Evidence is mixed as to whether AA and HL youth consume more energy-rich diets than do NHW, with some studies indicating that AA adolescent females consume more calories than do NHW and/or HL,^21,22 but other studies failing to find differences in energy consumption between AA and NHW children.^23,24 However, less is known regarding racial/ethnic differences in stress-induced eating specifically. Rather, stress has been linked to energy-rich food consumption separately in NHW, AA and HL adult samples, with few studies comparing the magnitude of effects across groups.²⁵ Among children and adolescents, stress is associated with less healthy eating for AA girls²⁶ and more emotional eating for HL;²⁷ additionally, sugar intake moderates the relationship between stress (measured via HPA axis activation) and visceral adipose tissue among AA and HL adolescents.²⁸ Moreover, the existing literature has relied largely on non-systematic self-report to quantify food intake in response to stress, which introduces methodological limitations such as under-reporting, dependence on participant memory and common method bias. To the best of our knowledge, only one study has examined the effects of experimentally manipulated stress exposure on adolescents’ observed food consumption, finding that adolescents with obesity (45% AA and 55% NHW), showed a reduction in caloric consumption following a stressor, though this study did not assess for racial/ethnic differences in this effect.²⁹

The present study examines differences in food consumption among AA, HL and NHW adolescent females. Food consumption is assessed under laboratory conditions, which include both a relaxation control condition and the administration of a standardized psychosocial stressor. We predicted that racial/ethnic groups would differ in food consumption, such that AA and HL would consume more calories, added sugars and solid fats compared to NHW under both relaxing and stressful laboratory conditions.
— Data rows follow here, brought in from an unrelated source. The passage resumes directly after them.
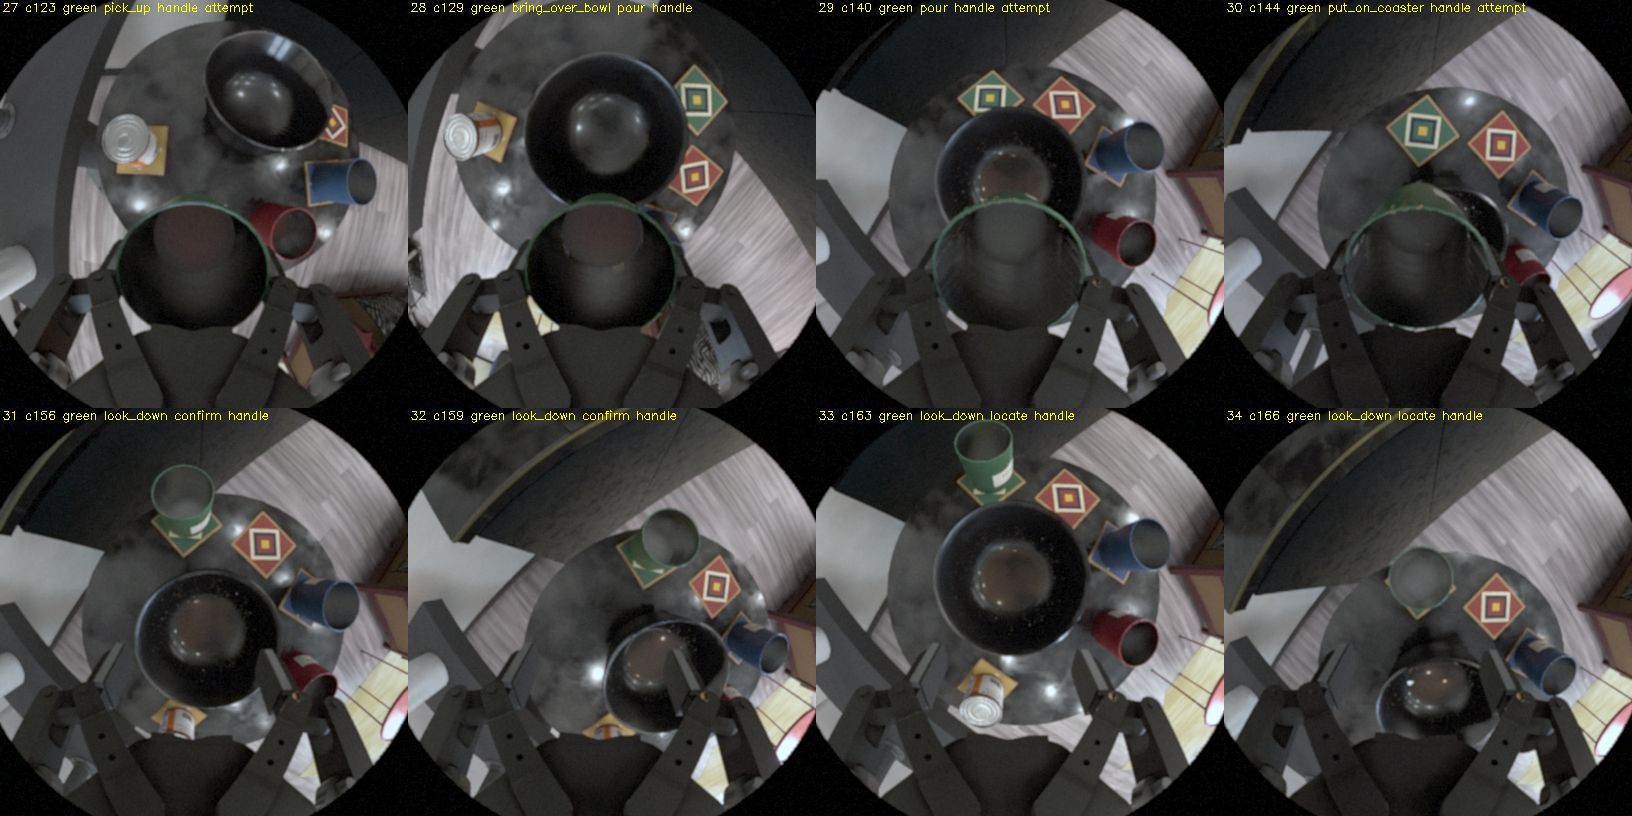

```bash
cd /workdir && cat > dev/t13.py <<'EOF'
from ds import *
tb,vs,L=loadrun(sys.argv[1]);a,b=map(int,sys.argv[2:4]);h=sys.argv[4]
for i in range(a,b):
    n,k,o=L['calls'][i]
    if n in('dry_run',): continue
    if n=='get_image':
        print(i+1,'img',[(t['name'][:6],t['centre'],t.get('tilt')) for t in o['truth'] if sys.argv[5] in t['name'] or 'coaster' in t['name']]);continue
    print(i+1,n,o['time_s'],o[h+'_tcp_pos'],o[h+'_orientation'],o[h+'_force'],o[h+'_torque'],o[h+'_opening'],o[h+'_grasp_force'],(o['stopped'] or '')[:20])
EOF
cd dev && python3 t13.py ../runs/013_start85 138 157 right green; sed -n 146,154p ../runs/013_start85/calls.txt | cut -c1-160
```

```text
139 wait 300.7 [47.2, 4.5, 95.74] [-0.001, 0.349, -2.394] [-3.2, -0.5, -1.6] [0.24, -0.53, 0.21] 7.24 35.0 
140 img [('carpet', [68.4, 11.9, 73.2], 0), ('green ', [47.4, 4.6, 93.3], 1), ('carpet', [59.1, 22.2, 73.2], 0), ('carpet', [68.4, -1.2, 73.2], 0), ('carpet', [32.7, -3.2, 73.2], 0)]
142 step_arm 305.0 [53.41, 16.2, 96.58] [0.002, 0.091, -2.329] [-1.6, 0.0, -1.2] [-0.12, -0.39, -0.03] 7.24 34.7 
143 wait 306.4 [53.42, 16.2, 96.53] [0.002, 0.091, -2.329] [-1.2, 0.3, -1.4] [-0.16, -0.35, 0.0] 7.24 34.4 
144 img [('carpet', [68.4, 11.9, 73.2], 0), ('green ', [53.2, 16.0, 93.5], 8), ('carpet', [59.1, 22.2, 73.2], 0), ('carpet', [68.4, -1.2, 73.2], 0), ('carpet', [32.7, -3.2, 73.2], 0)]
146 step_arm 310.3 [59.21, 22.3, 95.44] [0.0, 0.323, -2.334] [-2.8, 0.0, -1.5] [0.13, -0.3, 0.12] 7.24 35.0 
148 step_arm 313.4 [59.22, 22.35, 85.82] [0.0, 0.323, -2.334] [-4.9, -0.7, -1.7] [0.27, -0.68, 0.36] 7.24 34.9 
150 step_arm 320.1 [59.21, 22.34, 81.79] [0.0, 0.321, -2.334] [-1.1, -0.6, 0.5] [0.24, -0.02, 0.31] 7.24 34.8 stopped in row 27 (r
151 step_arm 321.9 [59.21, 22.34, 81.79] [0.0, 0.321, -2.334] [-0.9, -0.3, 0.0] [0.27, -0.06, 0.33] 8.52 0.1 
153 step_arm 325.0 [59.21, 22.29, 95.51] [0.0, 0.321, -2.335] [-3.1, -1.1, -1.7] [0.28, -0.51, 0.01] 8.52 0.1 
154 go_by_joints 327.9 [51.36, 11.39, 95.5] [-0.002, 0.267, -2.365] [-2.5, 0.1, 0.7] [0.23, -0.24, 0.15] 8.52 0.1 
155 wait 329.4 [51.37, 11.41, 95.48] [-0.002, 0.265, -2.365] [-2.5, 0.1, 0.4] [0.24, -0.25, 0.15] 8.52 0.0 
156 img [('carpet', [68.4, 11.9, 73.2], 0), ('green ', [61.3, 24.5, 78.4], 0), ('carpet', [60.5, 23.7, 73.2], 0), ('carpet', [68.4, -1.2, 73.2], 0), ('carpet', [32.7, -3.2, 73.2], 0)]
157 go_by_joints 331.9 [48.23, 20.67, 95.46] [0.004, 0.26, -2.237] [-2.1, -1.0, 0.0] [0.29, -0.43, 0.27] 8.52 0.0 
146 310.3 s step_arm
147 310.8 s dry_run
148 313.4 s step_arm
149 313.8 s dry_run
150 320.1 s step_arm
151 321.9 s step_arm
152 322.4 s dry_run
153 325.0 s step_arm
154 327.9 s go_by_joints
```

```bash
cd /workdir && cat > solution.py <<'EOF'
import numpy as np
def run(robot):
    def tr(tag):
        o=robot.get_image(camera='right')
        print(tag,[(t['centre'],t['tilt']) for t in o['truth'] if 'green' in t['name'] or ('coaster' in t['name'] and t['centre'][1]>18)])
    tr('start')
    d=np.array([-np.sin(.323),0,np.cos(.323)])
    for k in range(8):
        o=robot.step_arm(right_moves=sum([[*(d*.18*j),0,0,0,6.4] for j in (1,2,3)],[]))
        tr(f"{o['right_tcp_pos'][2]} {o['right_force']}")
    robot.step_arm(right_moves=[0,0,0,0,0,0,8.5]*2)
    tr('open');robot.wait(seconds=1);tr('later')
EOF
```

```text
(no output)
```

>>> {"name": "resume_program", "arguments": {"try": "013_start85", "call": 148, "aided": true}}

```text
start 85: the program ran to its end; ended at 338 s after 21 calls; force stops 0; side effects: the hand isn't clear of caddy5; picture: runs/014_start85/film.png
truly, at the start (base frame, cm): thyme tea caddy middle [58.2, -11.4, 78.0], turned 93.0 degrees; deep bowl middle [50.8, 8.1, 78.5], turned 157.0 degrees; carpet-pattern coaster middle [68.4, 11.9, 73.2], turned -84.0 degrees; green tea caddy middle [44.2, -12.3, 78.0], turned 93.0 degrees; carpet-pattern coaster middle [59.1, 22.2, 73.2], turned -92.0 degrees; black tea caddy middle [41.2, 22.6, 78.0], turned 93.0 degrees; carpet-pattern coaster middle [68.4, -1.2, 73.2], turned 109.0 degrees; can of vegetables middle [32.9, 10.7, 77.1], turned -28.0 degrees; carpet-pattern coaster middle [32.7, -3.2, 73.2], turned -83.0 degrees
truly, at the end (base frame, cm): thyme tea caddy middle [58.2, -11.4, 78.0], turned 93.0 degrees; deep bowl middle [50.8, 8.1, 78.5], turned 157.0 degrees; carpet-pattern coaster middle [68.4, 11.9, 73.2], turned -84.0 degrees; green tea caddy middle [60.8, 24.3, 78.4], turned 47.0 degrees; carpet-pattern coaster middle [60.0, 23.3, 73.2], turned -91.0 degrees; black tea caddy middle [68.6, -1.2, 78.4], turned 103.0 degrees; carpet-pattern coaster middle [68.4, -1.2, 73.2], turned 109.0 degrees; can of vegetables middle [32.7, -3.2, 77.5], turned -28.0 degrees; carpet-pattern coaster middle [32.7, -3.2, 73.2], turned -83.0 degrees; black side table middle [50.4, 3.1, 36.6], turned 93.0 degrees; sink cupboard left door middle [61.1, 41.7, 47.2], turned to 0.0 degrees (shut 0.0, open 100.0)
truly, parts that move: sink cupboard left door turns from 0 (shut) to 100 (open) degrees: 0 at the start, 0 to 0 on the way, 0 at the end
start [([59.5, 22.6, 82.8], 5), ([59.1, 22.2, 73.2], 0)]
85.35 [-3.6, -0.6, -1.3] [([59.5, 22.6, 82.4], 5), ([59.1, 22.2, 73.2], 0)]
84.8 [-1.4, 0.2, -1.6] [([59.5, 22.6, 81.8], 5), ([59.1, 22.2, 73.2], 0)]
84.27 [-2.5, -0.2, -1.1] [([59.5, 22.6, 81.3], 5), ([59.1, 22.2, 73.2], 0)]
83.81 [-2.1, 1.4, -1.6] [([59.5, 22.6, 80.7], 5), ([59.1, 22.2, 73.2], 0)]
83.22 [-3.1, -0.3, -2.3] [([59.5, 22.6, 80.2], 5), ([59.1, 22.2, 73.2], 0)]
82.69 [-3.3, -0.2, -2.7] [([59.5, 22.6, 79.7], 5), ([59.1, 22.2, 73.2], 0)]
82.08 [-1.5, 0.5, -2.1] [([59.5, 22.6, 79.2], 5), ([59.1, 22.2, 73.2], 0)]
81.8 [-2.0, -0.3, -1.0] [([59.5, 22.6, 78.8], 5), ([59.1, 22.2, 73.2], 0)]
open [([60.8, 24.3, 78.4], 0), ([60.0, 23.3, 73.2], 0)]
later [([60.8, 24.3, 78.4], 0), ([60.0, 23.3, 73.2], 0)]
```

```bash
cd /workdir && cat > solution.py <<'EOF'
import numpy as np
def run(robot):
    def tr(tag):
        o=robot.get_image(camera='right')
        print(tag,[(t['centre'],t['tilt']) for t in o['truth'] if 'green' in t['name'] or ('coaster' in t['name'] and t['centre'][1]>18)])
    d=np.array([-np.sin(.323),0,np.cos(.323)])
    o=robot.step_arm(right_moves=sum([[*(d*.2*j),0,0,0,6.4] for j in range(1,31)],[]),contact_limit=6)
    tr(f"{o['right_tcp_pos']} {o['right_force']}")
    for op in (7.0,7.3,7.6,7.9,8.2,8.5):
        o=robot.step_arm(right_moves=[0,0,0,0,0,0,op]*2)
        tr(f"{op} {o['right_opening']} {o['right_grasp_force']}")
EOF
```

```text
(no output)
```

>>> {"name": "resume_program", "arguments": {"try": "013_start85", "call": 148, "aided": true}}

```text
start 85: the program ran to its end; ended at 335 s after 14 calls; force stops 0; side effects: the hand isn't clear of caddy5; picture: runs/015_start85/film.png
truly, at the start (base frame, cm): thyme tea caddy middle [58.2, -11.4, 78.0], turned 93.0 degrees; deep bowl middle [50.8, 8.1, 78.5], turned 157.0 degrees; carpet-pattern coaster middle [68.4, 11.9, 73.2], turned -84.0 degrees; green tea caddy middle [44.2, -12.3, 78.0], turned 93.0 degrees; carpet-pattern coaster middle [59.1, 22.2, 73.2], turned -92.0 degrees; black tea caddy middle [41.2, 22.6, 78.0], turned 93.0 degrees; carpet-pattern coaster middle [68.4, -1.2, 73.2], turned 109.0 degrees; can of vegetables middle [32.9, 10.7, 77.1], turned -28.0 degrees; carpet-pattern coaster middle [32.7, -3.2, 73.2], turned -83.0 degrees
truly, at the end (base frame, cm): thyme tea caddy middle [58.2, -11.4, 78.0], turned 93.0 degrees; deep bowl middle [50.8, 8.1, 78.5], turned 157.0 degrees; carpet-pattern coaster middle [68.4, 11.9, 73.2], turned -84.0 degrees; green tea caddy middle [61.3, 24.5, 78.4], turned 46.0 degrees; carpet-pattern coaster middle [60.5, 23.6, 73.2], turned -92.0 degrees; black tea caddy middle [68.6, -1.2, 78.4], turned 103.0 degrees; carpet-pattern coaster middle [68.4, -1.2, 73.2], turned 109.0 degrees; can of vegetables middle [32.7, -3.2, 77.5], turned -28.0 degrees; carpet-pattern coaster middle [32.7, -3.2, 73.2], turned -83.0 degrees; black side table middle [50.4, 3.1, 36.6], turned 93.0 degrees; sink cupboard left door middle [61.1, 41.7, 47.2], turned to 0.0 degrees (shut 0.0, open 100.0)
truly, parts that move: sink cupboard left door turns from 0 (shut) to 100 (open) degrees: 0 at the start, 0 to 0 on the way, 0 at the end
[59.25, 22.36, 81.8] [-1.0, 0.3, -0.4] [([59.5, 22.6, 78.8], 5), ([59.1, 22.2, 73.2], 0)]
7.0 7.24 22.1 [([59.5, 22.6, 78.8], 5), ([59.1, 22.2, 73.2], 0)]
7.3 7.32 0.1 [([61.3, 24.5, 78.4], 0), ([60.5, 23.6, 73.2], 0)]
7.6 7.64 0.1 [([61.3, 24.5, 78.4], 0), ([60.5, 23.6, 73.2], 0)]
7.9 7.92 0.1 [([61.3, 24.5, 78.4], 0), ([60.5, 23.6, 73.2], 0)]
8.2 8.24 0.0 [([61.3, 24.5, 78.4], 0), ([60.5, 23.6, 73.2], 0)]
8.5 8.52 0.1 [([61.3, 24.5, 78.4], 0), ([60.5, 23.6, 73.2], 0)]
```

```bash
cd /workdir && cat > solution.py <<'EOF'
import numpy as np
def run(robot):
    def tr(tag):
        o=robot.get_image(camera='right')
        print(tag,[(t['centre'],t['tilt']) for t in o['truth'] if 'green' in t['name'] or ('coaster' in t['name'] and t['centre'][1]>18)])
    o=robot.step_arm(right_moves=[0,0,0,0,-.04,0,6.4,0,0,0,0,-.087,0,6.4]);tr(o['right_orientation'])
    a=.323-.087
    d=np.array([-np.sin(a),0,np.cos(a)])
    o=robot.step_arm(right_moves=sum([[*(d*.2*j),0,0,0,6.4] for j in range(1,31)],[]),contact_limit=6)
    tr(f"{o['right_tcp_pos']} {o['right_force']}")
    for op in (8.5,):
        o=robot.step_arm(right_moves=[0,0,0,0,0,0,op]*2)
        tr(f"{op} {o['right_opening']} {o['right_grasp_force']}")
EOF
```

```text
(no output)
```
Additionally, we anticipated that the effect of in-lab condition (control vs. stress) on food consumption would vary by racial/ethnic group, such that AA and HL would show greater increases in food intake under the stress condition.

2 |. METHODS

2.1 |. Participants

A sample of 130 adolescent females was recruited from paediatric primary care clinics and affiliated community agencies in an urban area between December 2017 and December 2019, for a study on the influence of race/ethnicity on dietary patterns. Eligibility criteria included self-identification as AA, HL or NHW, ages 13–17 years, Tanner Stage ≥3 and body mass index (BMI) in the normal-to-obese range. Exclusionary criteria included low BMI (<5th percentile), pregnancy, medical problems (ie, endocrine disorders or unstable cardiac, pulmonary or renal conditions), use of medication that influences appetite or HPA axis, scoring below 50% on a visual analogue scale (VAS) to assess perceived pleasantness of foods or food preference provided during the study, or having allergies to any food presented on the VAS. Adolescents provided assent and their parents provided consent; all procedures were approved by the Institutional Review Board (Protocol #2017–3441). Of these 130 participants, two withdrew or were disqualified before completing any food consumption measure (one due to parent withdrawing, one due to child being underweight). One parent chose not to provide socioeconomic status (SES) information. Of the remaining 127 participants, 120 completed at least one laboratory condition; 117 completed the relaxation condition, 115 completed the stress condition and 112 completed both conditions.

2.2 |. Study design

Participants who met inclusion criteria were scheduled for initial assessments, which included demographic information, height, weight, and medical and psychiatric histories. Subsequently, participants completed two separate food consumption lab visits (relaxation and stress conditions, presented in a randomized sequence), scheduled 530 days apart and supervised by a registered dietitian. Participants were asked to fast overnight (from 10 PM) until their laboratory visits (at 8–9 AM). During each visit, a standardized 210 calorie breakfast was provided, consisting of a cereal bar and juice, followed by a 2.75-hour relaxation period during which participants watched movies with neutral content. In the control/relaxation condition, participants then watched a 15-minute nature video; in the stress condition, participants instead were administered the Trier Social Stress Test (TSST), a 15-minute acute social-evaluative stressor.³⁰ Following the stress/control manipulation, a buffet lunch was provided (30 min after the assigned manipulation, timed to detect effects of stress on eating behaviour),³¹ which consisted of a wide assortment of foods that youth commonly eat, selected to differ greatly in macronutrient composition and caloric value, and are based upon food choices provided to youth in similar studies.³² The 32 foods offered included low-calorie healthy (eg, green leafy salad), high-calorie healthy (eg, raw almonds), low-calorie unhealthy (eg, diet Coke) and high-calorie unhealthy (eg, donuts) options. Participants were instructed to eat whatever they wanted and given 40 min to eat ad libitum in a private room. After lunch, participants who had completed the stress condition were debriefed.

2.3 |. Measures

2.3.1 |. Anthropometry

Height and weight were measured using the National Health and Nutrition Examination Survey (NHANES) III methodology,³³ which takes the average of three recordings. Height was measured on a free-standing stadiometer and recorded to the nearest 0.1 cm. Weight was obtained with subjects in light clothing without shoes, on a digital platform scale and recorded to the nearest 0.1 kg. BMI percentiles and z-scores were calculated from height, weight and age using the Centers for Disease Control and Prevention (CDC) growth charts.³⁴

2.3.2 |. Food consumption

The amount of food consumed was calculated in grams by weighing each food item before and after the meal and computing the difference. Calories, added sugar and fat content of consumed foods was then calculated using the Nutrition Data System for Research (NDSR),³⁵ a computer-based program, which uses the University of Minnesota Nutrition Coordinating Center (NCC) Food and Nutrient Database of food energy and nutrient content.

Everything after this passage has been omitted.